Hay en la exposición 63 obras, en su mayoría de gran formato, distribuidas en siete salas. Paseamos por ellas. Y nos paramos delante de San Ambrosio: es un buen ejemplo de lo que ocurre en la pintura de Zurbarán. Aquí la monumentalidad de este Obispo de Milán, modelado por una luz que sale del negro por la izquierda para estallar contra la capa en damascos rojos y oros, y que también da la forma a una mitra claveteada en fieltro ocre, son los elementos que están realmente confiriendo la fuerza al cuadro, más allá de la expresión del rostro. Lo cual resulta novedoso. Pensamos en el Greco, allí eran los ojos, las manos y los remolinos de ángeles los que dirigían la expresión. Aquí, sin embargo, parece que son estos «agentes externos» los que nos hablan. Solana entra a fondo: «Uno de los aspectos que debió fascinar a los modernos en Zurbarán, si pensamos en Manet y lo que viera de Zurbarán en París, es ese igualitarismo al tratar figuras y objetos que es un gran capítulo de la crítica del siglo XIX. Una de las cosas que reprochan los críticos a Manet y a muchos de sus contemporáneos es que tratan a una figura humana como si fuera una cosa y a las cosas como si fueran figuras humanas. La jerarquía académica tradicional se rompe».

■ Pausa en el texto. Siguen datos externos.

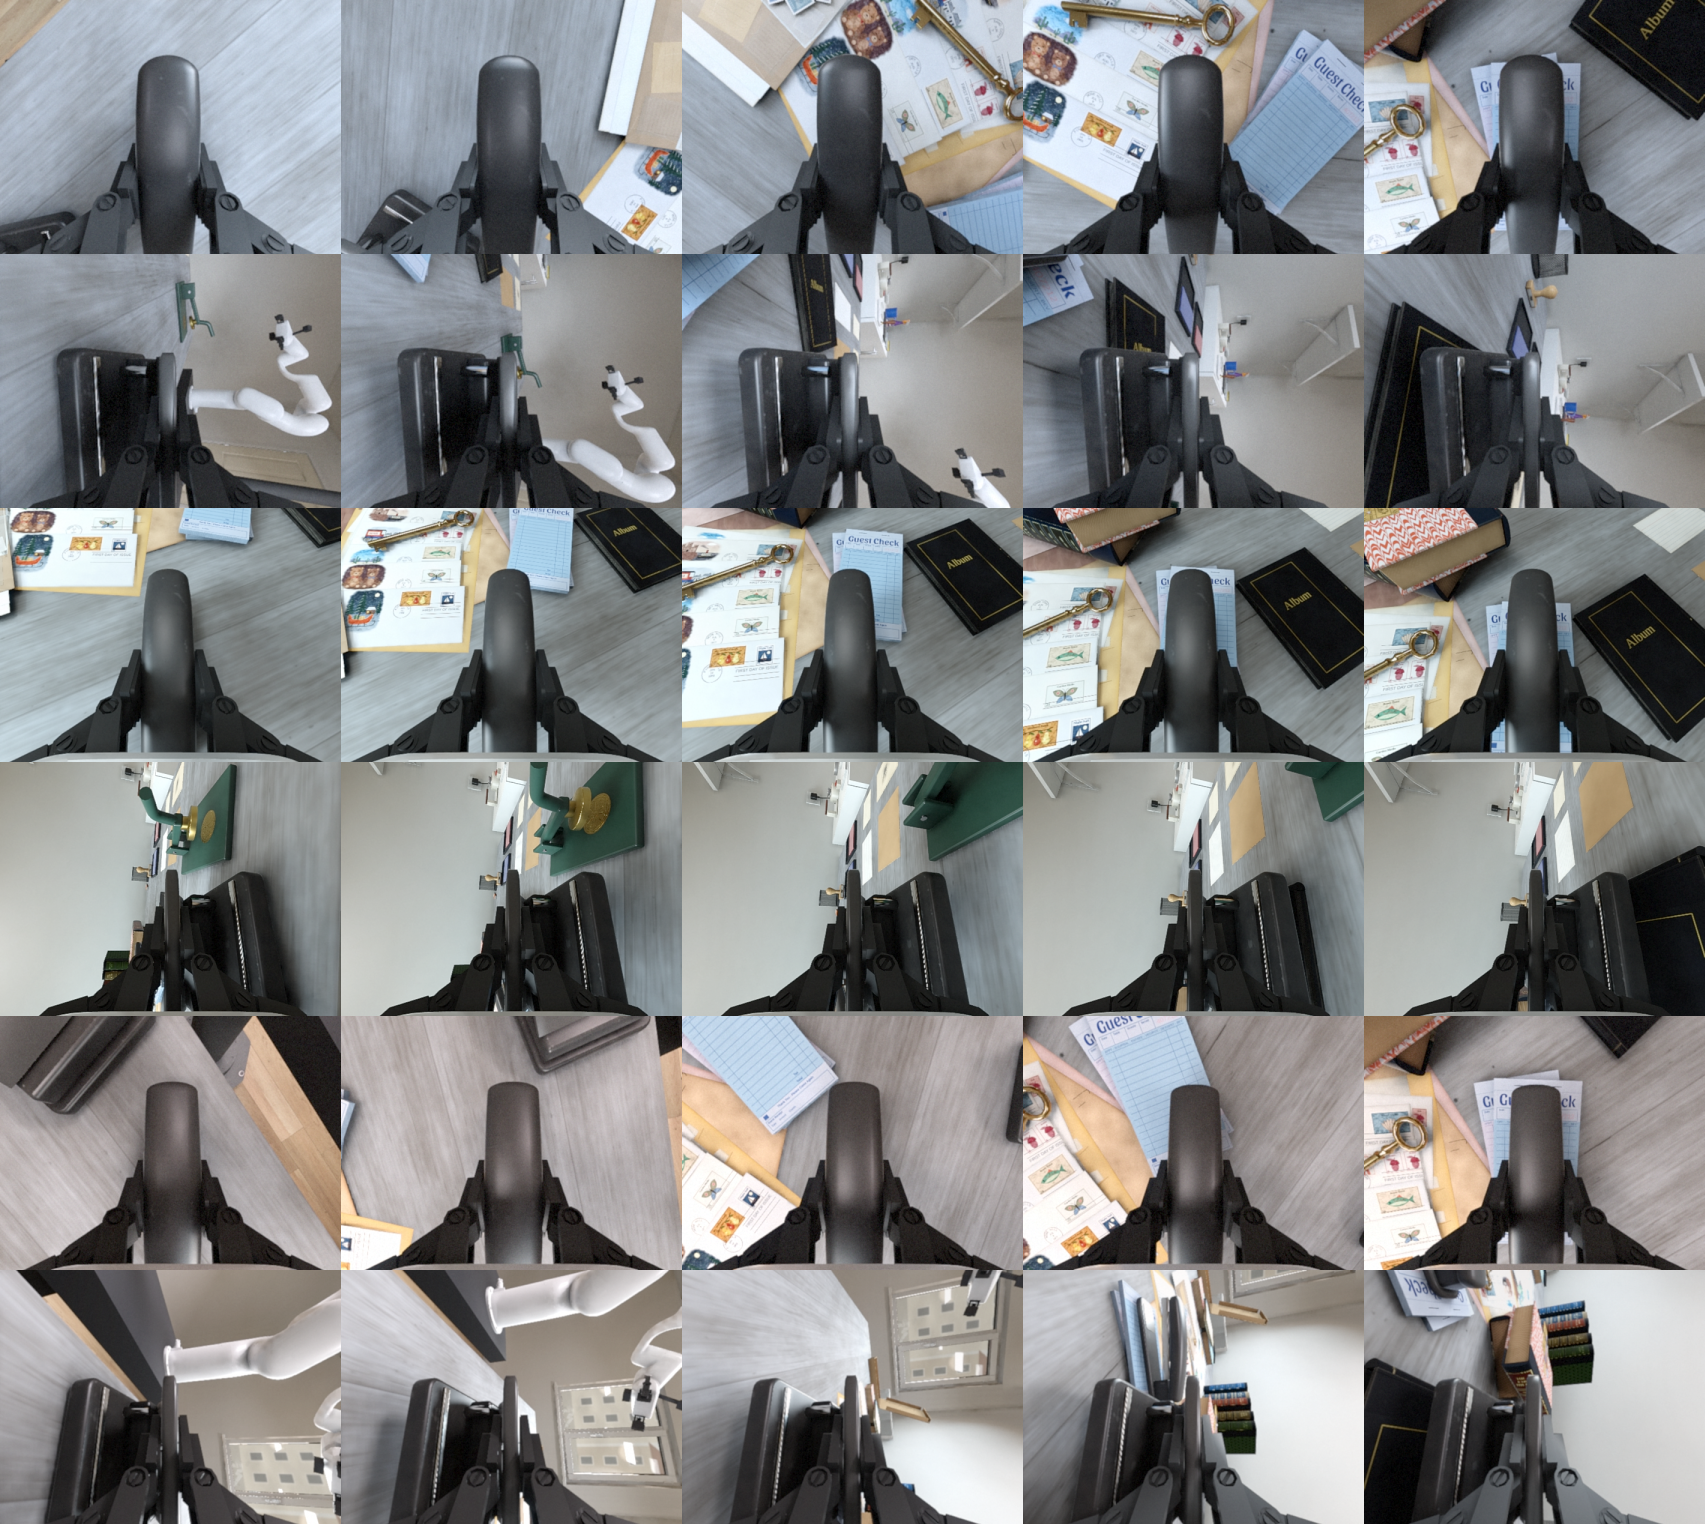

Sevilla y la fuerza de la pintura

Sevilla es, además, una gran capital artística en el siglo XVII: llega la influencia de Caravaggio, de Durero, del grabado alemán y holandés, en el que se basa Zurbarán para muchos escenarios e iconografías. Y, sobre todo, existe Velázquez. En Sevilla ambos pintores se conocen y, del resultado de esa amistad, Zurbarán viene a Madrid para pintar el salón de Reinos, en el Palacio del Buen Retiro.

Nos detenemos en las diferencias entre Velázquez y Zurbarán: distintos lenguajes de dos pintores de la España del siglo de Oro. Quizás un número uno frente a un número dos. Y qué manera tan distinta de llegar al espectador. Johnatan Brown describe como mientras Velázquez vio el mundo de su época a través de un microscopio y lo representó en sus cuadros bajo ese aspecto, Zurbarán lo reprodujo como un espejo…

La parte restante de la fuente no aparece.